How brands in China are educating their consumers
The brands currently growing fastest in China are the brands that accompany their community through knowledge sharing:
- Van Cleef & Arpels backs L’ÉCOLE, School of Jewellery Arts, with a permanent campus in Shanghai: workshops, lectures, sessions for children. Ten years ago, a jewellery house running an actual school would have read as an eccentricity.
- Lululemon has called its in-store staff “educators”. This one is partly retail language, and I would not lean on it as hard as the first two, but a company does not keep a word like that around by accident. It tells you how they think about what a store is for.

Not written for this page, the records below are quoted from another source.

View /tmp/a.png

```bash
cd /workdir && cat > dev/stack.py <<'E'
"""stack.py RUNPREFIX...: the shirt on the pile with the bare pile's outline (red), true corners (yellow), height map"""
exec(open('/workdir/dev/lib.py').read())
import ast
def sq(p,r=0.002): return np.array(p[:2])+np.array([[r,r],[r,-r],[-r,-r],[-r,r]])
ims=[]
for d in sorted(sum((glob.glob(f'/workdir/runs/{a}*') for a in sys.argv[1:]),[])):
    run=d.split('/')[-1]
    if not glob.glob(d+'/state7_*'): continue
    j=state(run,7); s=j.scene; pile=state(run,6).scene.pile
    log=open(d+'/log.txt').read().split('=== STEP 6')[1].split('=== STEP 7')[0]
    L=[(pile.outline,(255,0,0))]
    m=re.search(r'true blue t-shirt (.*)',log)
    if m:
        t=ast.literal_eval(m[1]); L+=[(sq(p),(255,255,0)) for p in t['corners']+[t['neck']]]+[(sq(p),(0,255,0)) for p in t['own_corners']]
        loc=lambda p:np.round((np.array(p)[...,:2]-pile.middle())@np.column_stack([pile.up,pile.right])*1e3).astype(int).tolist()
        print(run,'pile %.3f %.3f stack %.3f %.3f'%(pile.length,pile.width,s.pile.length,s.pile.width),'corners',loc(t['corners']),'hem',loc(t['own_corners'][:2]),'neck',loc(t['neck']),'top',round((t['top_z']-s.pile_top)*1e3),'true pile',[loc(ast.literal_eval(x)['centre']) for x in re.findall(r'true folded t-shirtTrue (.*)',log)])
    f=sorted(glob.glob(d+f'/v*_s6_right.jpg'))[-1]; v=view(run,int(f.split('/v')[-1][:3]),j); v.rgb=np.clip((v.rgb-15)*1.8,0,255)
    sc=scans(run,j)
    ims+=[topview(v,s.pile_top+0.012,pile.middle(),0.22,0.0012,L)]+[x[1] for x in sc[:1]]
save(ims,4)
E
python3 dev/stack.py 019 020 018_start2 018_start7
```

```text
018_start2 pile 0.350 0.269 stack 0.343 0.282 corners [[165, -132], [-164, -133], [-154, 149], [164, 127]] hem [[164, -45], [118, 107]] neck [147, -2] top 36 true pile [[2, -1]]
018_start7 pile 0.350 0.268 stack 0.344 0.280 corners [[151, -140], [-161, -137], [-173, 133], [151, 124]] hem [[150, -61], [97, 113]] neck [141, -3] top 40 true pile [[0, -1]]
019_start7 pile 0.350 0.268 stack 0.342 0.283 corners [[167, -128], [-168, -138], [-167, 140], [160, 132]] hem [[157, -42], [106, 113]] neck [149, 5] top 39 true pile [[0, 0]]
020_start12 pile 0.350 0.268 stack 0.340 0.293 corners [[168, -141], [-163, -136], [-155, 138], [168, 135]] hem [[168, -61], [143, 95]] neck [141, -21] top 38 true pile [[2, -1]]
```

- Arc’teryx Equipment runs academies, several days with mountain guides and pro athletes, including a Climbing Academy in Yangshuo. You leave the act of buying with a skill developed and transferred by the brand. Arc’teryx crossed 2 billion USD in annual sales for the first time in 2024, and at its September 2025 Investor Day the brand set a 5-billion target by 2030. And there might be a reason teaching sports in China works so well specifically.

“Most Chinese millennials and Gen Z had their P.E. lessons cut at school, given up to exam pressure. Now, this generation is taking up new sports as adults, with the income to pay, but nobody ever showed them how. A brand that steps into that gap does something the school system never did, and effectively grows the pie for sports consumers”
– Allison Malmsten, Sports and leisure strategy consultant at Daxue Consulting
How knowledge can build lasting loyalty
A customer who has learned to read a leather, a watch complication or a fracture line in granite holds knowledge that only pays off with your brand. A product gets copied. A store concept gets copied faster, a Chinese mall can clone a format. What someone has trained their own eye to see is far harder to lift, which counts in a market where buying a dupe is an easier choice for younger shoppers.
This reminds me of Bourdieu’s analysis of cultural capital. As Bourdieu was pointing out, taste is learned, it takes time to acquire, and whoever teaches it holds a position that is hard to attack. But cultural capital is worth having only while it stays scarce. Teach the codes to everyone and they stop setting anyone apart, so a brand educating at full scale spends down the thing it charges for. Most of these academies are less a way to reach the masses than a moat around the top clients, a sophisticated loyalty program for the 5% a maison cannot lose – the VICs or the “VII” (Very Important Influencers).
That said, we should not take the word “education” wrong. It is not about lecturing customers. Most customers hate being lectured and even more in China. It is about accompanying customers on how to live the brand identity beyond the “logo” – in other words, to live the brand with an attitude and a knowledge.
Why providing immersive educational experiences is a good investment for brands in China
This transformation does not have to weigh on your balance sheet. Commercial real estate operators looking for cultural activation to draw an audience are a natural partner for a brand investing in “education”. They bring the space, you bring the reason to visit. The content and the authority, meanwhile, are best built with existing educational and cultural institutions seeking to diversify their own revenues. These partnerships pay twice: they lighten the cost, and they lend the brand a legitimacy it cannot credibly grant itself.
Turning this into an executable strategy that lands in your P&L is the hard part. It is what we work through with clients at Daxue Consulting: what a brand can honestly teach, and where the line runs before craft slides into lecturing people on taste.